Birdemic: Shock and Terror (2010) is more than just the title of a film, it’s also a film. In this film, on a place resembling Earth, in a little burg called Half Moon Bay, software engineer/salesman Rod (Alan Bagh) manages to make the biggest sale of his career and lands a date with supermodel Nathalie (Whitney Moore) on the same day! As their relationship blooms, their world is thrown into chaos as eagles start attacking the people of their coastal town. Somehow, the couple survives only to return in Birdemic 2: The Resurrection (2013).
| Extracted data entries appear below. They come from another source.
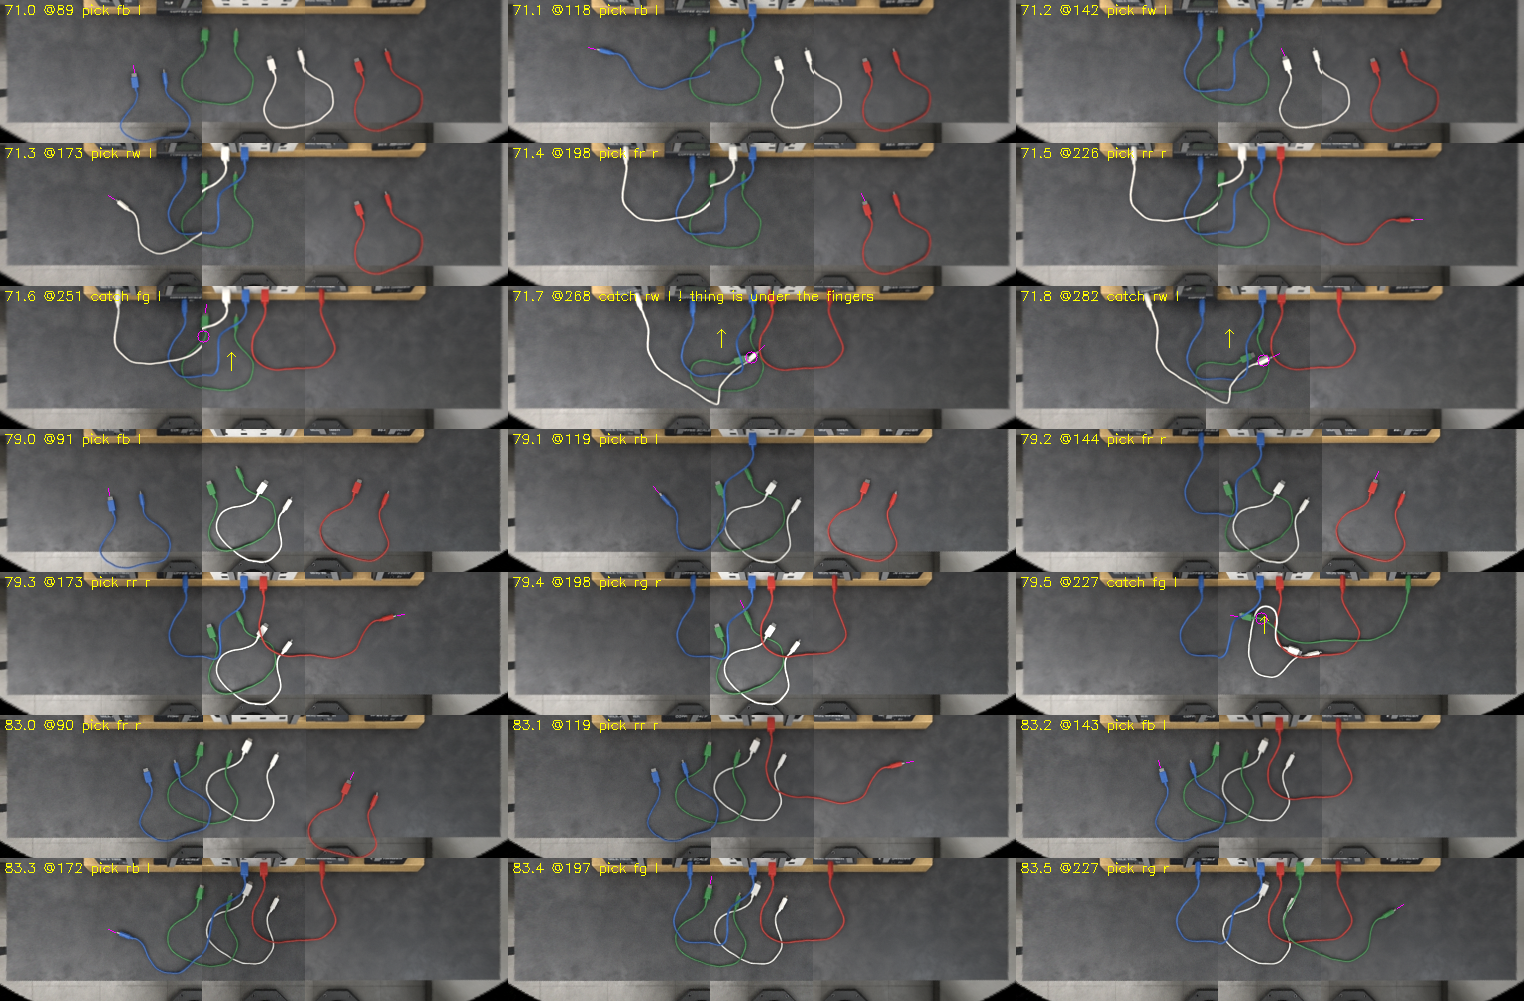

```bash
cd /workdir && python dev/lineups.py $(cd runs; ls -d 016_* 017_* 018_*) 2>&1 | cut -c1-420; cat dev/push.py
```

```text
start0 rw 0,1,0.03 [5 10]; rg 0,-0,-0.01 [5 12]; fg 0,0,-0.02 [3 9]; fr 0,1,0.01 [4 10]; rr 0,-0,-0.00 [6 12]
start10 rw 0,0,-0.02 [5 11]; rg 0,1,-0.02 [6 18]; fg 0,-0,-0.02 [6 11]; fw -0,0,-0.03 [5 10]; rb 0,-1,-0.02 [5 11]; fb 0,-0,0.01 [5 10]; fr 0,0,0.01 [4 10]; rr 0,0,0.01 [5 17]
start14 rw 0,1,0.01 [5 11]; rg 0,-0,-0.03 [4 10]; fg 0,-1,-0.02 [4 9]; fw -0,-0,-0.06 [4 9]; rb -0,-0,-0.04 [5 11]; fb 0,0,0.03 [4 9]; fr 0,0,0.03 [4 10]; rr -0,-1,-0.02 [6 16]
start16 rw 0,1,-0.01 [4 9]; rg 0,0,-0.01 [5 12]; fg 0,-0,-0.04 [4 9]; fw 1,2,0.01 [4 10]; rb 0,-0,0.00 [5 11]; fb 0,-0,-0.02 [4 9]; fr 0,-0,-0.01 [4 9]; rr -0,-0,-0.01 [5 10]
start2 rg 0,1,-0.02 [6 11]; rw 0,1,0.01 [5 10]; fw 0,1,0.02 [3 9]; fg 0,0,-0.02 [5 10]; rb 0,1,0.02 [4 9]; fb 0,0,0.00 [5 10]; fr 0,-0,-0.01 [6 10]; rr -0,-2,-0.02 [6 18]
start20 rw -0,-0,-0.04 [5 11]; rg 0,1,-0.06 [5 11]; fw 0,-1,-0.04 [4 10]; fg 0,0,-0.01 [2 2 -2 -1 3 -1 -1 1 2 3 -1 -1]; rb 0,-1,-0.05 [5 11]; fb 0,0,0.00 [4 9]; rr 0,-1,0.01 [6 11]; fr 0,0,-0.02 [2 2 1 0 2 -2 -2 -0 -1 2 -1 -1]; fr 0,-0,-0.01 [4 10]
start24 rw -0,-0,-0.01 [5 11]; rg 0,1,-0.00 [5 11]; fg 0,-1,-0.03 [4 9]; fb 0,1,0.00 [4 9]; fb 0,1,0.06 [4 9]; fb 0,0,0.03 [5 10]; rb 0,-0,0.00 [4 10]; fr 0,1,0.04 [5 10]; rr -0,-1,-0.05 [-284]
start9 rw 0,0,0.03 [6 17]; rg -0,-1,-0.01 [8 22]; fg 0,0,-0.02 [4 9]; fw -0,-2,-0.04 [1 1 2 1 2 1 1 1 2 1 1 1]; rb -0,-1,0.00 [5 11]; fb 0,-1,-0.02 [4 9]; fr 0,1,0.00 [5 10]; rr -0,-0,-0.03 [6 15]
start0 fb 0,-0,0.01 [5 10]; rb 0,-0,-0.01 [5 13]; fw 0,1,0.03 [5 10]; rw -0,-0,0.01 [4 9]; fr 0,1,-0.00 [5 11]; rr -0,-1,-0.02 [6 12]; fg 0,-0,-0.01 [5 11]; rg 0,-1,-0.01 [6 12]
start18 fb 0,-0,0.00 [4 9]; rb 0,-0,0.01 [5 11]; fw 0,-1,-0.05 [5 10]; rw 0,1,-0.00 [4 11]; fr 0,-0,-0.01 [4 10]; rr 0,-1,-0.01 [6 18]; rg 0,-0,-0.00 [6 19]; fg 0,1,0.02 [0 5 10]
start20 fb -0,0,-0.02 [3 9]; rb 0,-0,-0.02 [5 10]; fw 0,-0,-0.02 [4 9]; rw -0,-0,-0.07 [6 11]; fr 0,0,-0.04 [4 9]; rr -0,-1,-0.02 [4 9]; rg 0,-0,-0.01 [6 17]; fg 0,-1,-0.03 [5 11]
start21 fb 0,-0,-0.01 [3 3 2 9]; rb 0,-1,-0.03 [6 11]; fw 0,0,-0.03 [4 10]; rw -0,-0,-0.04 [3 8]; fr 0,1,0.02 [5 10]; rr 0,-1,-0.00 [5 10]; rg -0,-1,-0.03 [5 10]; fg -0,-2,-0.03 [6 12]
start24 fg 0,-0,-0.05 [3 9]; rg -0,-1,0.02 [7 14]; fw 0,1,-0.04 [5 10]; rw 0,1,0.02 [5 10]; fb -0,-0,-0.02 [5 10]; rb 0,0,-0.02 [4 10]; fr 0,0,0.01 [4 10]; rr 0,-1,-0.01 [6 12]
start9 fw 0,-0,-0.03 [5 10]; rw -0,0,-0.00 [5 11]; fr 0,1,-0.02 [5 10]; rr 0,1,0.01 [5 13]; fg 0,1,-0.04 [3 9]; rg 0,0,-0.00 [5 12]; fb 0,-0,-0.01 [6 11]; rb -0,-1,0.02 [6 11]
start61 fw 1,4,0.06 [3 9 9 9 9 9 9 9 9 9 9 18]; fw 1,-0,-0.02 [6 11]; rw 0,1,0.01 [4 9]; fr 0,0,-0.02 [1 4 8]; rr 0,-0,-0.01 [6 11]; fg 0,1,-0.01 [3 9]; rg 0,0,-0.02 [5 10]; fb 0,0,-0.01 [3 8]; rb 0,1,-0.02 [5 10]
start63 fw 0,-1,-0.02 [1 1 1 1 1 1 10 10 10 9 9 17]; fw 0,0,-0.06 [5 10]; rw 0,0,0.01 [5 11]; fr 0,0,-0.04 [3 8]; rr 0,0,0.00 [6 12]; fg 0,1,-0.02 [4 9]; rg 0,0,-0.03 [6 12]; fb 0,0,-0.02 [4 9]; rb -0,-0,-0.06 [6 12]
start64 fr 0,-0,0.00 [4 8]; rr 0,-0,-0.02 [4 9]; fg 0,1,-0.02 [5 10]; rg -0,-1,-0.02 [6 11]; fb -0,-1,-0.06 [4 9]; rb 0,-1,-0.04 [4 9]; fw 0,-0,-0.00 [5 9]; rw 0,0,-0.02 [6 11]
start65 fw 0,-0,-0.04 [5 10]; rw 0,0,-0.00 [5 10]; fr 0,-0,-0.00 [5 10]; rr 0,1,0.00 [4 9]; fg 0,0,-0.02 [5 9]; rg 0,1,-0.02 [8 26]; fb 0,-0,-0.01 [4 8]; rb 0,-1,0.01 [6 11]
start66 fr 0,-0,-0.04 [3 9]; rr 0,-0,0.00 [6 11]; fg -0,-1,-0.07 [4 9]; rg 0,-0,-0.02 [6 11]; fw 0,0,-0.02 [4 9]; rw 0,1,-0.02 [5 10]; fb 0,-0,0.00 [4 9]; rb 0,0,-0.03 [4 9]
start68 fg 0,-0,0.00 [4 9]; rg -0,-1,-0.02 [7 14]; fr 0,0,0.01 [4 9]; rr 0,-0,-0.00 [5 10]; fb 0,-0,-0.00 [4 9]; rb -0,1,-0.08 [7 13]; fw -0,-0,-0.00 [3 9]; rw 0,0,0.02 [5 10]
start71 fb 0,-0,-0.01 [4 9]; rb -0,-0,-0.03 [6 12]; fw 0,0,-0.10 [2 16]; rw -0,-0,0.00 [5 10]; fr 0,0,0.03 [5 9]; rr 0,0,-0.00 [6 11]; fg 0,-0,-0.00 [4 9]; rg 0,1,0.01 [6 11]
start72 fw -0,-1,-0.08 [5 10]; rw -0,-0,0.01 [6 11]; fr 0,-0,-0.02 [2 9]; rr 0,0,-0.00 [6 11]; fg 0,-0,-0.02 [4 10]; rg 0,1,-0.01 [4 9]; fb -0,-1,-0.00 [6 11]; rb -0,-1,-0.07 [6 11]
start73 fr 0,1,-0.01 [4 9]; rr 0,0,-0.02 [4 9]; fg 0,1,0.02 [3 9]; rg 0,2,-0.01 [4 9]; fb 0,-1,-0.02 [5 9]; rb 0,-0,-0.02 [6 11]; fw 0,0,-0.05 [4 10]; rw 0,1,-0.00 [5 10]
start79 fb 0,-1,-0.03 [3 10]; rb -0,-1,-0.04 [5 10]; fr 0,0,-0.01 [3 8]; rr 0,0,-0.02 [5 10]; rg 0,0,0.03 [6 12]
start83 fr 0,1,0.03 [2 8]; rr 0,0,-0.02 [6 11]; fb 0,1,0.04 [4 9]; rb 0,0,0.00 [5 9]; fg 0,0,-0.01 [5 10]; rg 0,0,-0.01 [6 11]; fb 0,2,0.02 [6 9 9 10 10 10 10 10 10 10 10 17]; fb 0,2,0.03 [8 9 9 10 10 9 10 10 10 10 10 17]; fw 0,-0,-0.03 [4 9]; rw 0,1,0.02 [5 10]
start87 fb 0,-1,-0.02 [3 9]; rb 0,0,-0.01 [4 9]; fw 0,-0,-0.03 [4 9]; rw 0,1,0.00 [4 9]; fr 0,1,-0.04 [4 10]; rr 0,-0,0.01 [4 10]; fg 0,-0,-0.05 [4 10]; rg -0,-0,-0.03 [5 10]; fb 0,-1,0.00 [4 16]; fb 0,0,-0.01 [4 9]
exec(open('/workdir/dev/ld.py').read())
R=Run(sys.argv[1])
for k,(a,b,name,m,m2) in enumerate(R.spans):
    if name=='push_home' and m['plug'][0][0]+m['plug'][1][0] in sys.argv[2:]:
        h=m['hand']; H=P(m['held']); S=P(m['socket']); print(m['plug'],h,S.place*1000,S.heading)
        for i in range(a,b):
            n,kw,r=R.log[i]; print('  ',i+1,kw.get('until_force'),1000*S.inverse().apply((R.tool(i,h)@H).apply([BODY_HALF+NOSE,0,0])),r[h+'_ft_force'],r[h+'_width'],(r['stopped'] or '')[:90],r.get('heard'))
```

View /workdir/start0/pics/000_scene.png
When Rod and Nathalie are just starting their new lives as Hollywood producer and actress respectively, the damn birds return along with resurrected cavepeople and zombies. Birdemic 3: Sea Eagle (2022) is also a film, but the story is totally different as two young and hot scientists find love as groups of people talk at them about global warming for 83 minutes.

I am very late to the party when it comes to Birdemic, probably because I don’t seek out so-bad-they’re-good movies on purpose very often. Don’t get me wrong, I am a huge fan of Zombi 3 (1988), Miami Connection (1987), Hard Ticket to Hawaii (1987), House of the Dead (2003), Grease 2 (1982), etc. and yet Birdemic kept eluding me. After viewing, it, I can honestly say that its reputation as one of the best worst films of all time is well-earned. But what no one told me was how mind-warpingly and unsettlingly weird Birdemic is. I feel as though director, writer, and producer, James Nguyen, was born in a laboratory somewhere and then raised by mannequins before being dropped into the film industry as an adult.

With music that sounds like it was lifted from the queue of a Disney ride (but in a bad way) and the cinematic prowess of an unpromising film student’s final project, Birdemic is a gamechanger (if the game cartridge is glitching out). The characters are so thinly and wrongheadedly conceived that I was rooting for the computer-generated clip art birds before they even showed up. By the third film I was also rooting for global warming to destroy all of mankind just to get me out of the pain of sitting through it. Even by the second film, some of the actors have a “Why are we even doing this?” vibe to their performances. Whitney Moore’s face slips into a bored, thousand-yard-stare in her very first scene in Birdemic 2. Then later, during the nightclub scene, she bursts into a manic energy that made me afraid for her safety.

I have seen many, many bad films that contain movie mistakes, but I’ve never seen so many mistakes in a trilogy by a single director before. In all three of the physically and emotionally demanding Birdemic movies, I saw mistakes that I could have never even have conceived of. A jump cut in the middle of a word. A scene with at least three different audio sources and all of them badly recorded. Someone’s long hair blowing in the wind in the corner of the frame while the camera is following a car along the road. Whose hair was that? Why was that shot used in the movie? Why am I watching all three of these damn things? Why am I writing about them? What is the point of anything anymore?

Yes, I’m riding these movies pretty hard. The fact is that I’m jealous because Nguyen has made his mark and people are still talking about his work 13 years after it should have been forgotten, and I’ve never made a damned thing. And for real, I’m kinda proud of a guy who had a story to tell, and the fact that he couldn’t tell it was never of any concern. If you love bad movies -heck, if you love good movies- you need to see Birdemic: Shock and Terror. It’s gonzo energy, baffling stylistic choices, and heretofore unimaginable ineptitude will make you applaud too long and too loudly or caw like an enraged and diseased eagle. But prepare yourself for Birdemic 2: The Resurrection because it sucks in ways that you didn’t know things could suck. Throw in a little racial profiling and it all just comes crashing down around you. And then there’s Birdemic 3: Sea Eagle, which I strongly advise that you avoid at all costs. Watching it feels like what I imagine being slowly poisoned to death feels like.

Severin and Intervision have brought Nguyen’s trilogy together and rolled out the bloody red carpet with all the trimmings. The films look as good as they could possibly look and yet still do a disservice to the Blu-ray format thanks to the source material. Severin’s website boasts that these discs have 13+ hours of extras and I’d argue that the less you know about these films and the man behind them, the better. For me, much of the mystique of truly bad movies is getting blindsided and left to ponder just what the hell was going on behind the scenes. I legit hope that someone makes a biopic about James Nguyen someday. The cast commentaries from Moore and Bagh are fun to listen to though.